Jud has observed some changes in the Lakes Region in the last few years, primarily that there seems to be less boat traffic than previously. “But a lot hasn’t changed, such as the beautiful sunset from our cottage,” he adds.

Yankee magazine also has changed over the years. The size of the magazine has altered and one of Jud’s long-time writer friends, Mel Allen, is now the editor. (Jud and Mel have worked together for over 25 years and Jud credits Mel with having many, many great story ideas.)

While much has changed, some things are just about the same as the early days of Yankee. “The editorial meetings are similar. We still have to have fresh, entertaining and informative ideas for stories.
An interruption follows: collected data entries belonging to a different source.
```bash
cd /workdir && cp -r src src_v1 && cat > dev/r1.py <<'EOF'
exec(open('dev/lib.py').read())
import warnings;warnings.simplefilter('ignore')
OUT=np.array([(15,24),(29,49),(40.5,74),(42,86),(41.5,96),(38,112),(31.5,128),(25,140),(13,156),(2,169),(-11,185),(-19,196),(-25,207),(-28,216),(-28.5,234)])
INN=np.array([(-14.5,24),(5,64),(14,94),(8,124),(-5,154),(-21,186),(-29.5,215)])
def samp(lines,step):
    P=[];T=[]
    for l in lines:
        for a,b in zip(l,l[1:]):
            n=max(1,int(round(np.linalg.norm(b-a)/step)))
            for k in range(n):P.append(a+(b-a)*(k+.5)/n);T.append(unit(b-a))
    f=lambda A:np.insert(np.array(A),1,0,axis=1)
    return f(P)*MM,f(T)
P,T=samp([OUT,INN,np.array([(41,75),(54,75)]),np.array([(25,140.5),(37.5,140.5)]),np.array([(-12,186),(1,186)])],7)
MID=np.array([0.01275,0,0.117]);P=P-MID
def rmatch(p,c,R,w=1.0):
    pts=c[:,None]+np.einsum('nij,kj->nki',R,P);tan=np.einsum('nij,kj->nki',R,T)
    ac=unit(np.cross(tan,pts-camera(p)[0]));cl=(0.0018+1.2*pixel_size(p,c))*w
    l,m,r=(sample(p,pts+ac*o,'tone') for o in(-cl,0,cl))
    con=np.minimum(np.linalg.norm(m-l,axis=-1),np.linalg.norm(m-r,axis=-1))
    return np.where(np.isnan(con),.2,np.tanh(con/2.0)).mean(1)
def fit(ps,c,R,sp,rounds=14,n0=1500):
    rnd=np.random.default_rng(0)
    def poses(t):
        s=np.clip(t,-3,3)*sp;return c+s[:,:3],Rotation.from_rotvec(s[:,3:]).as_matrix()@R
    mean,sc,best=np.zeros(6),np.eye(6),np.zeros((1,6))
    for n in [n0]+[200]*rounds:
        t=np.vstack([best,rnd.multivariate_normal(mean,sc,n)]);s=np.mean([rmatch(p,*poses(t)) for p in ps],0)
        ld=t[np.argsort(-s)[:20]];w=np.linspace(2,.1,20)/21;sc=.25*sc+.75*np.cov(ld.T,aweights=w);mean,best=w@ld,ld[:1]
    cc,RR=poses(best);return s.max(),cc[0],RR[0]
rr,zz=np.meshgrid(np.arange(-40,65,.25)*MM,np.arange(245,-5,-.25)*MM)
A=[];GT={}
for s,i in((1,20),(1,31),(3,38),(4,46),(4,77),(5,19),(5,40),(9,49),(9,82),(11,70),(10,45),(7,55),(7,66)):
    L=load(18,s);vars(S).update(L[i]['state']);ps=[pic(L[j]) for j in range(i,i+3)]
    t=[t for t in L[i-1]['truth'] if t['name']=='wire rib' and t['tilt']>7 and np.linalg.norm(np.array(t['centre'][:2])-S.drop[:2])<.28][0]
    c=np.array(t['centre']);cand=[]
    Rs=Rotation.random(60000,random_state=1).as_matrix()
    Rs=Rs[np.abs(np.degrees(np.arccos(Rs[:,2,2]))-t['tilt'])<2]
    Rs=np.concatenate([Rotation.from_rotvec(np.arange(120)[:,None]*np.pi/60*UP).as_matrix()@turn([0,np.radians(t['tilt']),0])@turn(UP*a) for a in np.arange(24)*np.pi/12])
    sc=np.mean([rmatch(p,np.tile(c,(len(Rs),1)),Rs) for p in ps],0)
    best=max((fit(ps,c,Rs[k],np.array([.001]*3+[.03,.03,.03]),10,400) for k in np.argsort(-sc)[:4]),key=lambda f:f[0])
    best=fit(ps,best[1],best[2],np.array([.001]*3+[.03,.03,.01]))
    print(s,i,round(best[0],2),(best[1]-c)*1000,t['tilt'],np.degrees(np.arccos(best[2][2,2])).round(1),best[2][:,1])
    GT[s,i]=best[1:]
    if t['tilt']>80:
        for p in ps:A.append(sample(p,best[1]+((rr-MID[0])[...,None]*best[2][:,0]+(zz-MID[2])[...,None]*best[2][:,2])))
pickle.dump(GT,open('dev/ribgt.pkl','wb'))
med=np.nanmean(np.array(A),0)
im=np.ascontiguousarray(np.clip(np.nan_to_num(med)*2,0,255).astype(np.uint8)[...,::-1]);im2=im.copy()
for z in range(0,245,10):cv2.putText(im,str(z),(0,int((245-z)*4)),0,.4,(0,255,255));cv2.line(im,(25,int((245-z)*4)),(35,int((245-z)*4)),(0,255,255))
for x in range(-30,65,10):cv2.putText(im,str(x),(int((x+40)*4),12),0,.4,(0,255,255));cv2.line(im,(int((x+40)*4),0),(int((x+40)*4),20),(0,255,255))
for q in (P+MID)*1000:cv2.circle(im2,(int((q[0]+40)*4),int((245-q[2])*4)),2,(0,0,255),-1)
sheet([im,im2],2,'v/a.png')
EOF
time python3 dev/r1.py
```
We have to come up with stuff people want to read,” Jud says. “We have to please the readers with every issue. I never got sick of it in all the years I was editor.”

Each issue brings back memories for Jud; he says when he picks up a 1984 issue, for example, it’s like opening a family album. He is reminded to the writers and the challenges the staff experienced with every issue and all the people he met.

The challenges for Yankee will get no smaller, because the company just purchased a group of magazines from McLean Communications. The challenge does not frighten Jud, who says it’s an exciting time. “If we are successful, who knows, we might acquire more? We don’t have any plans to stop. The business in now in the third generation.”

Jud reflects, when asked what his Uncle Robb would think of the business today. “He would be so proud. Proud of what we’ve done and very proud of his grandson Jamie Trowbridge, who is now president and CEO. Jamie runs the business and he has done a fabulous job. He’s smart and very diplomatic.”

Undoubtedly Jud’s Uncle Rob would be pretty proud and impressed with the love and care his nephew has put into Yankee over the years. Jud could have stuck to his original plan and moved on long ago, but he found a life and fulfilling work with that little New England magazine started so long ago.

And what about the time when he can’t make it up those office stairs any longer? (Jud laughs when it’s pointed out to him he just might not be 21 any longer!)

Most likely the staff would find a way to get their editor-in-chief to work each day. Jud has earned their respect and caring over the years; there is indeed something to be said for holding down the same job for a lifetime.